確かに、もとより死ぬ気はないが死なないとは限らない。自分が死ぬ可能性を考えていなかった。犠牲になるのなら、それは間違いだ。犠牲になったところで、大切なものは悲しむ。師匠が俺の人生のために夕黒として金を稼ぎ死んだときのように、誰かを悲しませる。それは間違いだ。だから俺は、誰も悲しませないように、犠牲にならない本当の強さを探して生きてきた。だけど、それをどうやら忘れていたようだ。それでも。
「理解、してなかった。だけどな、今回ばかりは無理だ。賢者の時よりも熾烈な戦いになる。了解できないだろうけど、一つ頼みを聞いてくれ」
カゲツは顔を強張らせサンの言葉を待った。
「元老院側は、バルダス帝国の支援があると思っている。これは帝国の将軍ミュルダス本人が援助のことを言っていたから本当だ。元老院が烈刀士と戦うことを決意したのも、帝国の後ろ盾あってのことだと思う。だけど、俺はミュルダスと取引をした。この支援を取りやめさせたんだ」
「取引……」
「なに、ちょっと剣を交えただけさ。それは重要じゃない。カゲツ、頼みってのは漣豪雹にこのことを、軍の上層部にでもいい、伝えてきてくれ」
「まったく、勝手なことを言うね。人質になったらどうするんだ。そもそも信じて貰えないかもしれないじゃないか」
「陣営に帝国の援軍が来ないことを言いふらすのもいいかもしれないぞ。士気が下がれば上も考えるかもしれない」
カゲツはまるで遠くのものを見るような目で俺を見ると、笑った。
「だったら、そっちはなんとか戦いが始まらないように引き止めておいてよ」
そう言って、カゲツは足を止めて兵の列の中に何かを探すように方向を変えた。サンはその姿を横目で見送ると、鋭く息を吸って気を引き締めた。
港に着く前に脇道に逸れると、太鼓の音が少しだけ間遠になったような気がした。荷物を下ろして烈刀士の黒い戦装束を取り出す。これから戦うことになるかもしれない。それならば、できるだけしっかりとしたもので戦うべきだし、それよりも俺は烈刀士なのだ。廉潔なる初志を成就し、戦乱という危機からヴィアドラを救う。それが烈刀士、ならば纏うべきだ。

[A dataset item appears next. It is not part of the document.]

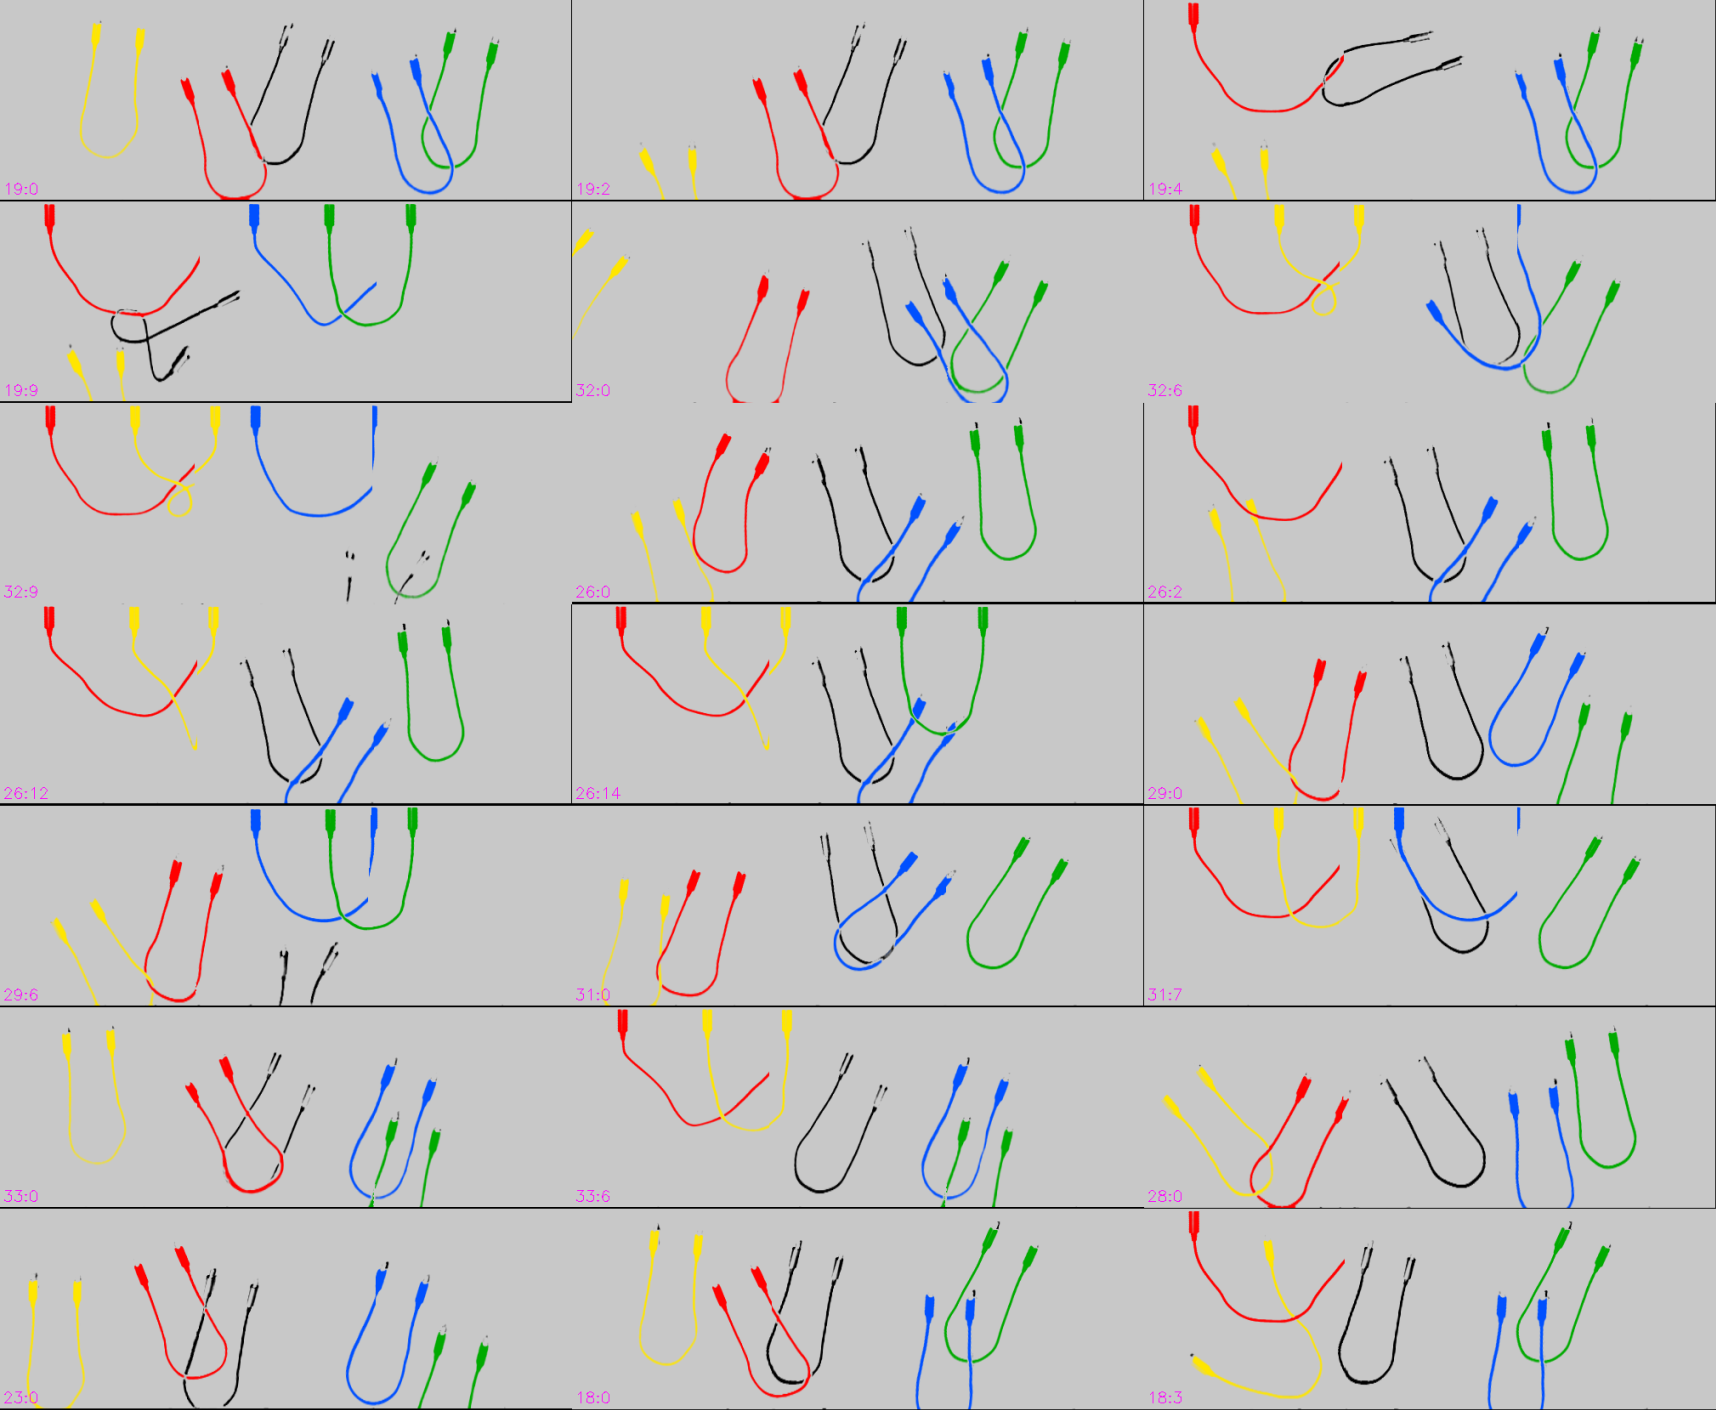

たっつき袴まで着終えると、角帯に刀を差して何も考えずに下緒を帯に絡ました。二本の愛刀〝心・通〟の柄に手を沿わせ深呼吸する。肌を撫でる銀糸の滑らかな感触に微笑んだ。衿に指を沿わせ、これを纏った時のことを思い出し口を綻ばせる。どういうわけか己に宿った戦神と先代の龍人の魂。強くなりたいと願って手に入れた力。今更ながら、なぜ俺が龍人なのだろうと考えた。だけど、星の光る空の黒い世界のことを考えるように、終着点が見つからないことを悟るとその思考をそっとしまった。今は、守るべきもののために戦いに赴くのだ。ロジウスおじさん、ツバキおばさん、キリ師範、ジゲン師範代、カイロウさん、シブキさん、明水、燠雀、鬼火、ライガ、カゲツ。皆が俺を支えてくれたんだ。それを俺が守る。師匠、見ててくれ。本当の強さはまだわからないし、師匠が選んだ自己犠牲もまだ許せない。
だけど、今ならなんとなくその気持ちがわかるような気がする。